Seaspac: Creas celebra 30 anos do ECA na luta pelos direitos da criança e do adolescente

O Creas tem um importante papel na articulação da rede de atendimento do município a fim de contribuir para a efetividade das ações no que se refere à proteção e riscos da criança e do adolescente.

Em 2020 o Estatuto da Criança e do Adolescente (ECA) completa 30 anos. Em Marabá são várias as instituições que trabalham em conjunto com a Secretaria de Assistência Social, Proteção e Assuntos Comunitários (Seaspac) para construir os direitos e garantias que o Estatuto trouxe consigo quando foi criado em 13 de julho de 1990.

O Centro de Referência Especializado em Assistência Social (Creas), localizado na Cidade Nova, é um desses órgãos. Maria Neusa Silva Sá, Coordenadora do Creas, explica que “é na aplicação do ECA, que diariamente, estão fundamentados todos os procedimentos voltados ao atendimento da população infanto-juvenil, cuja situação  em que estejam inseridos, seja de violação de direitos”.

Com o ECA, o Brasil passou pela primeira vez a reconhecer a criança e o adolescente como cidadãos, tendo trazido grandes avanços, tais como o direito à convivência familiar e comunitária, o direito de crescer com liberdade e dignidade, o direito a educação, ao respeito, a integridade física e mental, entre outros.

Entre as conquistas mais importantes do ECA, recentemente Maria Neusa Silva ressalta a Lei n° 13.010, “através da qual se define claramente o que é castigo físico e das penalidades aplicadas em desfavor para quem o pratica e as alterações de questões voltadas para a educação, para o poder familiar, para a atuação dos Conselhos Tutelares e suas atribuições. Em 2015 tornou-se crime o ato de vender, fornecer, servir, ministrar ou entregar bebidas alcoólicas para crianças e adolescentes” .

O Creas tem um importante papel na articulação da rede de atendimento do município a fim de contribuir para a efetividade das ações no que se refere à proteção e riscos da criança e do adolescente, sua principal função é fortalecer o papel protetivo da família. Durante a quarentena foram realizadas ações contra o abuso sexual e exploração de crianças e adolescentes.

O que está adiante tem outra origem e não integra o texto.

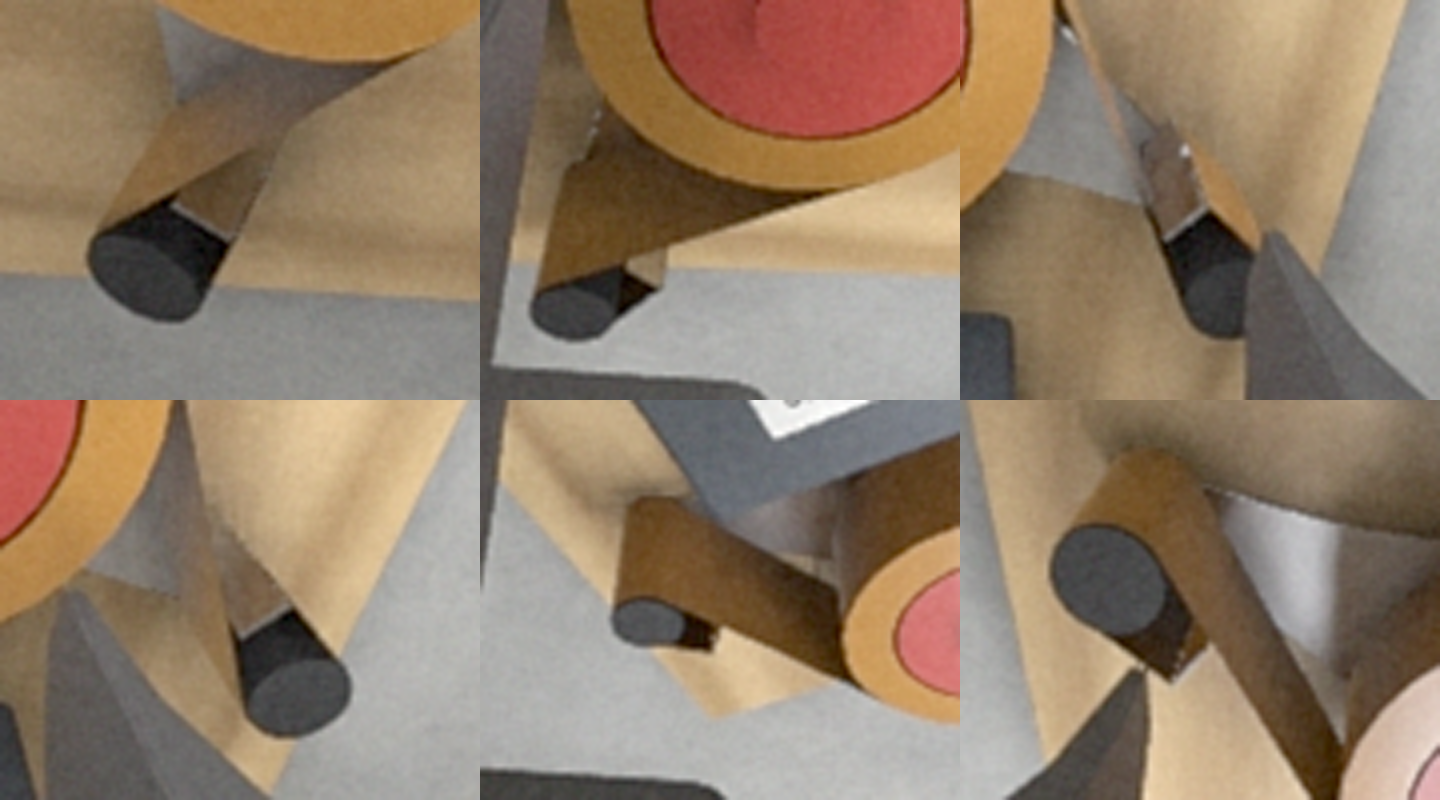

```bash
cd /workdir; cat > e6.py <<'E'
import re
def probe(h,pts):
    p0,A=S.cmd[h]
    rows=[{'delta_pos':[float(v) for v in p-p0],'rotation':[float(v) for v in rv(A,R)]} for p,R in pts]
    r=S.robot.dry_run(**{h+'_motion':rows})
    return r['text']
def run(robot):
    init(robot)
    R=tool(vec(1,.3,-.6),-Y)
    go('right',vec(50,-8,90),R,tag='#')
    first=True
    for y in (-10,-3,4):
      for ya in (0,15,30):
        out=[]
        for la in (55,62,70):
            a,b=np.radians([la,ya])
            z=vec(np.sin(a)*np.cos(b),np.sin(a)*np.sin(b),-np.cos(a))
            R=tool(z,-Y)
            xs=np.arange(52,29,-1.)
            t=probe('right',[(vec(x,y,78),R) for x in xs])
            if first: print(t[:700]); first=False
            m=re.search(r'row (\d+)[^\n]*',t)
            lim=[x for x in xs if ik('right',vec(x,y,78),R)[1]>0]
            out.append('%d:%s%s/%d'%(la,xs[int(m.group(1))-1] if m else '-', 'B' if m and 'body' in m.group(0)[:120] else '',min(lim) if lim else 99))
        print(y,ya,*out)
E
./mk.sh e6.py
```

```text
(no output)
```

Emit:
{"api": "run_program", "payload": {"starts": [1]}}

Cajum formou mais de 700 jovens, em cursos profissionalizantes, em parceria com a Prefeitura

CMDCA

Outras demandas atendidas pela Rede de Proteção de Proteção a Infância do Município, que também conta com o Centro de Referência de Assistência Social (Cras) e o Conselho Municipal dos Direitos das Crianças e Adolescentes (CMDCA), se referem à prevenção da gravidez na adolescênciaviolência doméstica, enfrentamento a situações de risco, uso de drogas ilícitas, entre outros

O presidente do CMDCA e da Casa da Juventude de Marabá (Cajum), Diorgio Santos, ressalta que esse ano os órgãos tem trabalhado para conseguir investimentos para essa área, sobretudo na zona rural. “Conseguimos investimentos para APAE, que faz um trabalho maravilhoso com esse público. Na zona rural, que sofre muito com essas mazelas de exploração infantil, trabalhamos em conjunto com Instituto Nós do Brejo, Instituto Adevima”, ressalta.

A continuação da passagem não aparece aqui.